WASHINGTON, D.C. — U.S. Rep. Mike Michaud on Wednesday introduced the Maine Coastal Islands Wilderness Act of 2011, which designates 13 islands of the Maine Coastal Islands National Wildlife Refuge as part of the National Wilderness Preservation System.

The proposed designation would protect and conserve the islands in their natural condition while still allowing public access. The 13 islands and the towns they are near are:

• Outer Heron Island and Outer White Island: Boothbay.

• Little Marshal Island and John’s Island: town of Swan’s Island.

• Bois Bubert Island: Milbridge.

• Inner Sand Island: Addison.

• Halifax Island: Jonesport.

• Cross Island Complex (six islands in a geographic cluster), which include Old Man, Mink, Outer Double Head Shot, Inner Double Head Shot, Scotch and Cross Islands: Cutler.

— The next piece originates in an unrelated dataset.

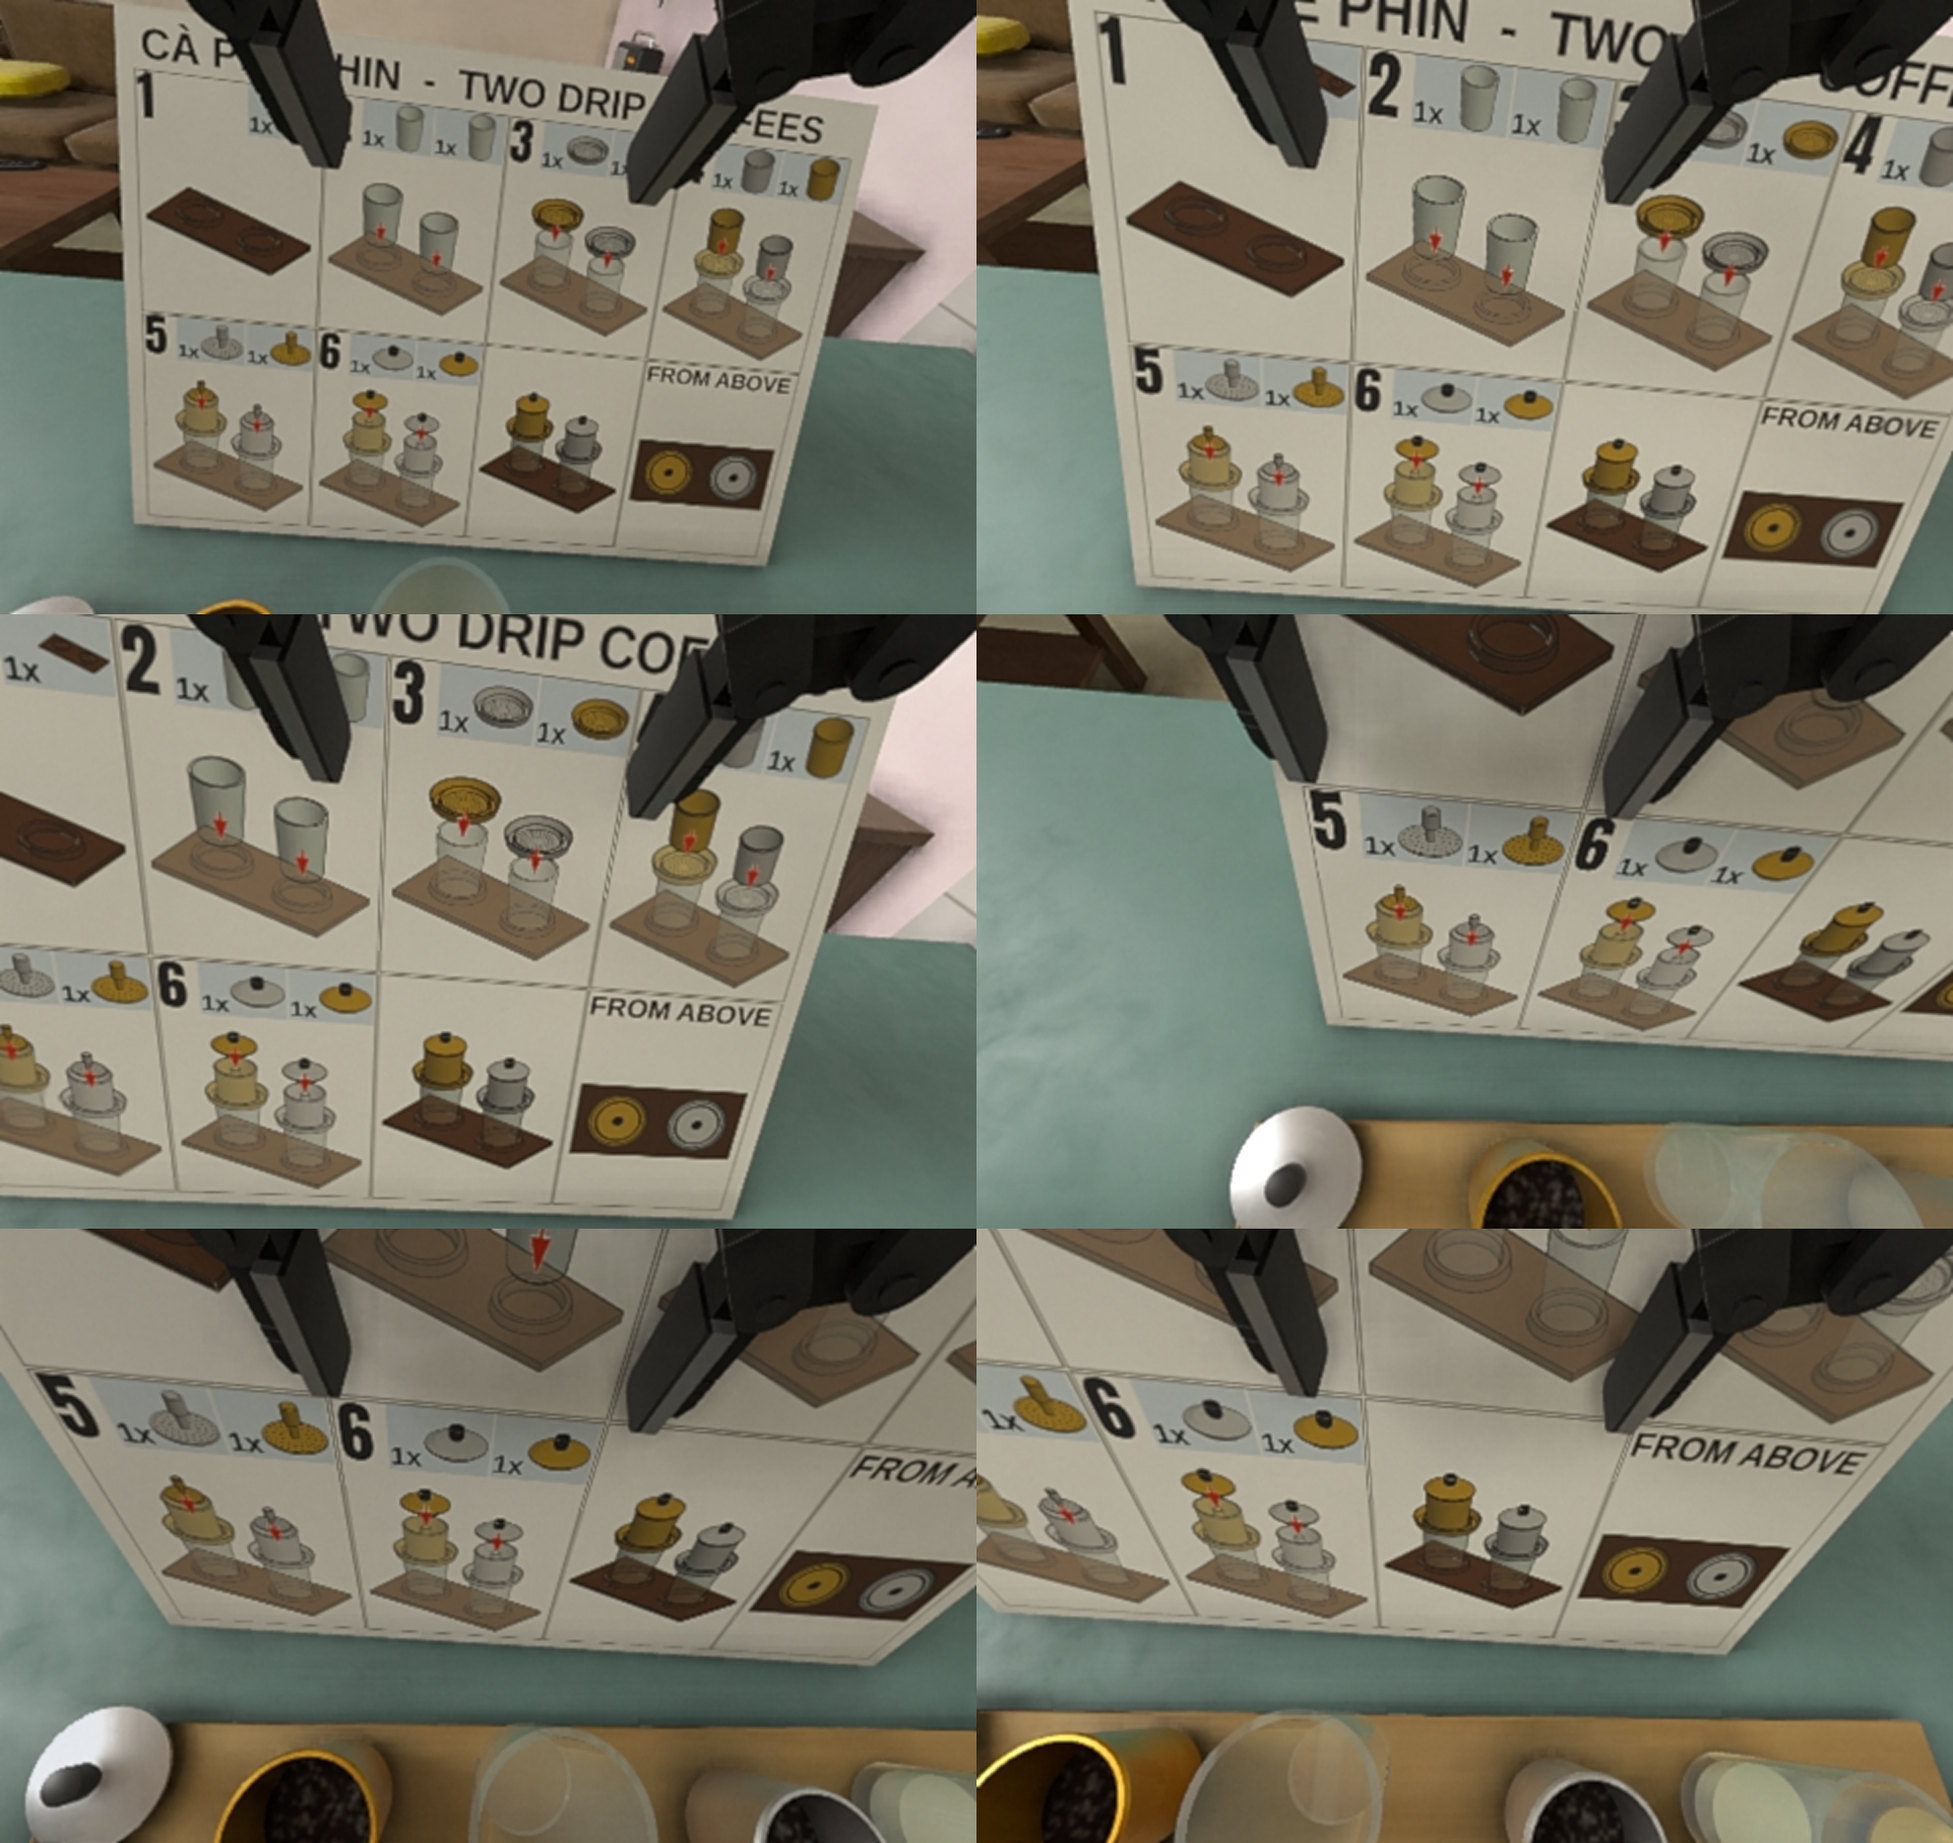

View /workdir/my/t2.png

Congress enacted the Wilderness Act in 1964, which created the National Wilderness Preservation System and gave Congress the authority to designate wilderness areas. There are only two other wilderness designations in Maine. In 1973, two wilderness areas were designated in Moosehorn National Wildlife Refuge. In 1990, the Maine Wilderness Act designated Caribou-Speckled Mountain Wilderness area in the Maine section of the White Mountain National Forest.

Ed Gilman and Bill Perry, staff members in Michaud’s office, explained Wednesday that although the islands now are protected, the new designation would afford a greater level of protection.

“This is pristine habitat,” Perry said. “It will now be protected from development or any other pressures” such as cell phone towers. Gilman explained that the new designation is a protection standard and that the U.S. Fish and Wildlife Service would continue to manage the islands.

Perry said two small parcels of privately owned land on Bois Bubert Island are not included in the designation.

“This designation will help to further elevate the profile of these unique coastal islands and boost tourism in Maine,” Michaud said in a prepared statement Wednesday. “In addition, it will benefit the current efforts to restore and preserve this critical wildlife habitat for future generations to enjoy.”

The Maine Coastal Islands National Wildlife Refuge supports an array of biological communities ranging from coastal islands to salt marshes. Its 48 islands and four mainland units provide habitat for many species of migratory seabirds and waterfowl and host a diversity of plants and other wildlife. As a result of the refuge’s comprehensive conservation planning process, which included public comment, the USFW Service recommended that 13 of the refuge’s islands — totaling 3,125 acres — should be designated as national wilderness because of their wild character and ecological features.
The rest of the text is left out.